Muni Sales Dry Up as States Face $42 Billion Deficit

The worst year for municipal bond investors since 1999 may further reduce demand for tax-exempt debt just as state governments face the biggest budget deficits in at least a quarter-century, according to published reports.
State and local borrowers sold $385 billion of long-term bonds through yesterday, down 9 percent from 2007, according to data compiled by Thomson Reuters. Next year, sales will drop more than 6 percent to about $364 billion, the least since 2004, based on an average of estimates from London-based Barclays Plc, Merrill Lynch & Co. and Loop Capital Markets LLC.
The combination of the worst financial crisis since World War II and the collapse of the $330 billion auction-rate debt market will leave 41 states and the District of Columbia with shortfalls just as financing sources diminish.

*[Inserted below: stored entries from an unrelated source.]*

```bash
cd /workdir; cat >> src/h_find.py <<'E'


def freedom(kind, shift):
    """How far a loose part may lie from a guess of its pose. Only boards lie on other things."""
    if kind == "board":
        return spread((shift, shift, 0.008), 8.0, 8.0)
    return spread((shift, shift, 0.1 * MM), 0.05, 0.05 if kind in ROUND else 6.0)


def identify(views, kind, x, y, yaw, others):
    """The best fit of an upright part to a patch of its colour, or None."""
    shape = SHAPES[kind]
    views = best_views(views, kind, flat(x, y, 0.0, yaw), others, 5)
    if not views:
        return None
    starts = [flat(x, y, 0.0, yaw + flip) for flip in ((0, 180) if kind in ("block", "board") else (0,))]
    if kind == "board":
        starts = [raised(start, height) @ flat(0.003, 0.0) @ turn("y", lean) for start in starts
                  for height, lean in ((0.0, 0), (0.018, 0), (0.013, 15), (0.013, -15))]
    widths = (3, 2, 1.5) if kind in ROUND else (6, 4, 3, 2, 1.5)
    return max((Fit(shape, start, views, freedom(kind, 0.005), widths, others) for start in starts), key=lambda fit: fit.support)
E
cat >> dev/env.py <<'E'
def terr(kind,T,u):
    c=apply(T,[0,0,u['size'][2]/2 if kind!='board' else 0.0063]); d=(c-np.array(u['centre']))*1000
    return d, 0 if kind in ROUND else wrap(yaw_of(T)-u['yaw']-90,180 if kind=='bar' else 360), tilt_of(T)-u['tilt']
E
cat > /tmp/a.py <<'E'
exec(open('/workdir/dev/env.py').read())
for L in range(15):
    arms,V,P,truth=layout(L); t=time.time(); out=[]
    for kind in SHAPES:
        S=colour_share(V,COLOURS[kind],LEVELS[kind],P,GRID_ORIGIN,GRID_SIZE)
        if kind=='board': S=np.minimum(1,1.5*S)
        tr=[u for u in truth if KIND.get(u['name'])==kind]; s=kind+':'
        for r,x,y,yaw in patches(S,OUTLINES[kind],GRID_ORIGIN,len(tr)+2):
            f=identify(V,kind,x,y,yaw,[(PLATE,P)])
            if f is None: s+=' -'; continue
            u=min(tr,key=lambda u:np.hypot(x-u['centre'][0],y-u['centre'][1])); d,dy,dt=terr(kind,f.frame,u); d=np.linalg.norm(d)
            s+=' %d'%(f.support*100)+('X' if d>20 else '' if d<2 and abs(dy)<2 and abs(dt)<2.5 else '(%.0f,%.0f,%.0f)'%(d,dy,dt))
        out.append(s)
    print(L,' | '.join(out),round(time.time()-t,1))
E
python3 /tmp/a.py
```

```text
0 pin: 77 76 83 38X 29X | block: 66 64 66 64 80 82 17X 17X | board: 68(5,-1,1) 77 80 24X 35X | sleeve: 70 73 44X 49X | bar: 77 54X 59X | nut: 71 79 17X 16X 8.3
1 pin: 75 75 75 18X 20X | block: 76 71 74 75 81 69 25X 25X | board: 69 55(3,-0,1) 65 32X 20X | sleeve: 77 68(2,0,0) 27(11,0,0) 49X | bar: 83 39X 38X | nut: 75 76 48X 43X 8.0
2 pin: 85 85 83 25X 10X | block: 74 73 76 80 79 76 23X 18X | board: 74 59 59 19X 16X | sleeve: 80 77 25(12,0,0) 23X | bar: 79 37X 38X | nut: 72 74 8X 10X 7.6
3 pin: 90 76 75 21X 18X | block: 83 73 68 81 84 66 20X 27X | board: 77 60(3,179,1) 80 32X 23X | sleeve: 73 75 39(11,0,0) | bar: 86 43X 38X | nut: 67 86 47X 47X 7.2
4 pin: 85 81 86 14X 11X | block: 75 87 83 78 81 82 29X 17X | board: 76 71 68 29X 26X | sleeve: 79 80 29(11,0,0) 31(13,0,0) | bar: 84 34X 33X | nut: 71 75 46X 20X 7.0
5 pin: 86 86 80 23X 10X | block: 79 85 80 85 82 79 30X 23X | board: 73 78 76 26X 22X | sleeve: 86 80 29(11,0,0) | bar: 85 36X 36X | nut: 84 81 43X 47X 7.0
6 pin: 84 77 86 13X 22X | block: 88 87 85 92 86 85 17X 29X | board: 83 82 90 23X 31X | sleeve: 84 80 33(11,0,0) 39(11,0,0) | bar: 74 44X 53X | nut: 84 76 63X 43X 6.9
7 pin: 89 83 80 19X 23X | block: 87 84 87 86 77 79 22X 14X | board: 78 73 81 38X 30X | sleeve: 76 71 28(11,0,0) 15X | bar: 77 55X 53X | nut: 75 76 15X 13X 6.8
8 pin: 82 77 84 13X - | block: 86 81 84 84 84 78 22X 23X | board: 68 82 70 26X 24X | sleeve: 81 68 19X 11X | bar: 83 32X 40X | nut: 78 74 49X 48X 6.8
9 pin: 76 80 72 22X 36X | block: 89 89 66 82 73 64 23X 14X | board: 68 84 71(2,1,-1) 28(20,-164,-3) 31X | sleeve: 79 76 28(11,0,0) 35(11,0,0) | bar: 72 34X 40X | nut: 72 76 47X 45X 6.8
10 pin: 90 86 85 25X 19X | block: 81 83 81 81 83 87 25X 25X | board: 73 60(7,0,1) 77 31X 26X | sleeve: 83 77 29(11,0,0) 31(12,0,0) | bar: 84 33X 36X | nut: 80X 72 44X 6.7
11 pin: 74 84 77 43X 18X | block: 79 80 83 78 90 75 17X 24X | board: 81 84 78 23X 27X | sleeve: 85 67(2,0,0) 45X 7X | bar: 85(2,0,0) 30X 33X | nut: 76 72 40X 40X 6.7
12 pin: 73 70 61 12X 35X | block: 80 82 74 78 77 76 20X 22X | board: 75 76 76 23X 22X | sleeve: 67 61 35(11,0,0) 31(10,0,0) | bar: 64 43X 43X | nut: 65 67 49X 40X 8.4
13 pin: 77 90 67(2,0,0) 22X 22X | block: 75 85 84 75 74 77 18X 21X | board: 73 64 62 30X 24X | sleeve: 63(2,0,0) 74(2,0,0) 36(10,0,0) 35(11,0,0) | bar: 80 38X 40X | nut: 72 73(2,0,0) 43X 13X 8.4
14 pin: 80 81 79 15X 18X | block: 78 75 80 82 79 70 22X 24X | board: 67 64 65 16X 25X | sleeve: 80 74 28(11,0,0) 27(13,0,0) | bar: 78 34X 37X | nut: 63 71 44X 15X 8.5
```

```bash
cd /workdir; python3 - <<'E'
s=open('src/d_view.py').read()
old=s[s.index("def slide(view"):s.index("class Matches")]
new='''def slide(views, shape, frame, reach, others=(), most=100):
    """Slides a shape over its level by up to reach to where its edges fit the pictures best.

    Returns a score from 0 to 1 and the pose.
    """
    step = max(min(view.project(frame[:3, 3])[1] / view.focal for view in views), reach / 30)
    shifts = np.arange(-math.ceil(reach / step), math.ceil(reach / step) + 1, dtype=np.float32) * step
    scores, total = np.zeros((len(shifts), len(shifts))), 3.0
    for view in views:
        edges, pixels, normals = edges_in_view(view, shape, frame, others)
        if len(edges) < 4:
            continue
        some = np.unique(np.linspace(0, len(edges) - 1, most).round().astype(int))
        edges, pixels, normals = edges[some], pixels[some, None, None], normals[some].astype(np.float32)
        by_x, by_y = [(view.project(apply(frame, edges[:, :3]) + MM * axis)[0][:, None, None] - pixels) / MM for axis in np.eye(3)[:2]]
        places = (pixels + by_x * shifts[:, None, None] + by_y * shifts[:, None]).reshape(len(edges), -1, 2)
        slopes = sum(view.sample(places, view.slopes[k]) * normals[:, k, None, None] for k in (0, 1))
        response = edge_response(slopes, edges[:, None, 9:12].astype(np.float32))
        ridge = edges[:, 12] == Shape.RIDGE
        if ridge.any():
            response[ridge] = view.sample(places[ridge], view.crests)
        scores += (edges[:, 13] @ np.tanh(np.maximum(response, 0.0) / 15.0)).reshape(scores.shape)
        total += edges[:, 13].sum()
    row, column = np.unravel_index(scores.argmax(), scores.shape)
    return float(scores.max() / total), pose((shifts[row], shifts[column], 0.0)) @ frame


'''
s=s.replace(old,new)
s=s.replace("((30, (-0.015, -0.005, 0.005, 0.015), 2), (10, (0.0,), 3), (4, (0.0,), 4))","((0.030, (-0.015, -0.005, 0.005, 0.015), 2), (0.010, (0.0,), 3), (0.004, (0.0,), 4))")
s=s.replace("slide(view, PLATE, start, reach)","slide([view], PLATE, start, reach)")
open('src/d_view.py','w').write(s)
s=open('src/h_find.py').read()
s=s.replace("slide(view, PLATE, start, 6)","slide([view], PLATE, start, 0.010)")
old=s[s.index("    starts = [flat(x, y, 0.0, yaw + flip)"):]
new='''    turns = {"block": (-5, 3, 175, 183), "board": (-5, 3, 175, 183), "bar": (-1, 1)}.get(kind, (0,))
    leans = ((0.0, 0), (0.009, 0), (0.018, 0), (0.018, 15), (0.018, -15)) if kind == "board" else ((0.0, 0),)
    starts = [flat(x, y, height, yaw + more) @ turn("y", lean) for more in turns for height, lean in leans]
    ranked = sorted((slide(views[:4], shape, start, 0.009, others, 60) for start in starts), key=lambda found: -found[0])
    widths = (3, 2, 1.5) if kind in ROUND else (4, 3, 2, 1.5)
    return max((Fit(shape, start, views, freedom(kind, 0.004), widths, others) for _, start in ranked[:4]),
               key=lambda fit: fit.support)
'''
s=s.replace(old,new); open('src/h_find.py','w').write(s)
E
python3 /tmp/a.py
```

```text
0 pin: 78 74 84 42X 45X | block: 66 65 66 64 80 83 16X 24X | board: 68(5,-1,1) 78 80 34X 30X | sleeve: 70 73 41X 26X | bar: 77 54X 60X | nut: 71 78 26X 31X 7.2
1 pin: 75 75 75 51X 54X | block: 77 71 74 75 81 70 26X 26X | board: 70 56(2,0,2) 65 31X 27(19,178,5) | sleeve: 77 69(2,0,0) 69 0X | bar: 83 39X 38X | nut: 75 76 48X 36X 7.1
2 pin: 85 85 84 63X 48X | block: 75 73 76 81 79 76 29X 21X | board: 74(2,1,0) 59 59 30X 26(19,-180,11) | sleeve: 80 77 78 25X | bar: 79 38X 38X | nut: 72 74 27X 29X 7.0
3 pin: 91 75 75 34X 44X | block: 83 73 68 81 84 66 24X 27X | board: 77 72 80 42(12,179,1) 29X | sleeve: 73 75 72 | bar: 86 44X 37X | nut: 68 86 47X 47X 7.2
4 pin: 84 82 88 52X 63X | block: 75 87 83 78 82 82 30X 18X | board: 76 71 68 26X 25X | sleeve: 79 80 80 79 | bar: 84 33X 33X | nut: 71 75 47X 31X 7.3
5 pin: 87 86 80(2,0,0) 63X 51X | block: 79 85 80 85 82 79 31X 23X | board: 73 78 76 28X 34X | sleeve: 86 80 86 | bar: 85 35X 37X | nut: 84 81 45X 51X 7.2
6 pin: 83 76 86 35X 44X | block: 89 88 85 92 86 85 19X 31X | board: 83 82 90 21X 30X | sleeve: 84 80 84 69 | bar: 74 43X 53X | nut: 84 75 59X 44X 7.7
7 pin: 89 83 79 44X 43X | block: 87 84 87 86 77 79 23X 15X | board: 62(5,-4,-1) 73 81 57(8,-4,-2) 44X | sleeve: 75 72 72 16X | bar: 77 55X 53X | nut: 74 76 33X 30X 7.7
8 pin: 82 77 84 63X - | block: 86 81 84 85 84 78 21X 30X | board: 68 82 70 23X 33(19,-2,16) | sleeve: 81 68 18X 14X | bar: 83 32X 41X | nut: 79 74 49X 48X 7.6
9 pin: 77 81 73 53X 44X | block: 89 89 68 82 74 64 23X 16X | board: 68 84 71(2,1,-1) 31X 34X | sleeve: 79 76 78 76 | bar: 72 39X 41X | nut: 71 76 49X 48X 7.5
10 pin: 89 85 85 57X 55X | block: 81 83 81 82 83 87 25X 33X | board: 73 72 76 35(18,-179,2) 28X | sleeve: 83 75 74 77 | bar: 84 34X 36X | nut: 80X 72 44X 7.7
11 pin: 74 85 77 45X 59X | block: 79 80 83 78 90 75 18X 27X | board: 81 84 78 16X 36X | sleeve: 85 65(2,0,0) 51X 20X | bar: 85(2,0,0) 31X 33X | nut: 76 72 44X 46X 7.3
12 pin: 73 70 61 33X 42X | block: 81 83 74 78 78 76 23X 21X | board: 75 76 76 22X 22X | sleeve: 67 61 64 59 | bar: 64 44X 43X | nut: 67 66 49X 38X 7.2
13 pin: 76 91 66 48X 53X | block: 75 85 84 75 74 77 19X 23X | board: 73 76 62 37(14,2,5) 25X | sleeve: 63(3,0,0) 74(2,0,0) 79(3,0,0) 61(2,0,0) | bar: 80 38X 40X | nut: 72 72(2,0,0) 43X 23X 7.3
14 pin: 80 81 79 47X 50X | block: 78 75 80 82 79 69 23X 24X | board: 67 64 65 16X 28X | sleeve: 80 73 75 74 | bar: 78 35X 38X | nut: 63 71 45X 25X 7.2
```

Merrill Lynch’s Municipal Master Index, which tracks 14,000 bonds, fell 4.6 percent this year, the first decline since a 6.34 percent drop in 1999. The biggest underwriters are merging or leaving the business.
A freeze in global credit markets this year drove municipal borrowing costs to unprecedented levels. Yields on AAA general obligation bonds due in 30 years rose to a record 2.2 times Treasury yields from the historical average of about 0.96 times, according to Concord, Massachusetts-based Municipal Market Advisors. That represents an extra $2.93 million a year in interest on every $100 million of debt sold.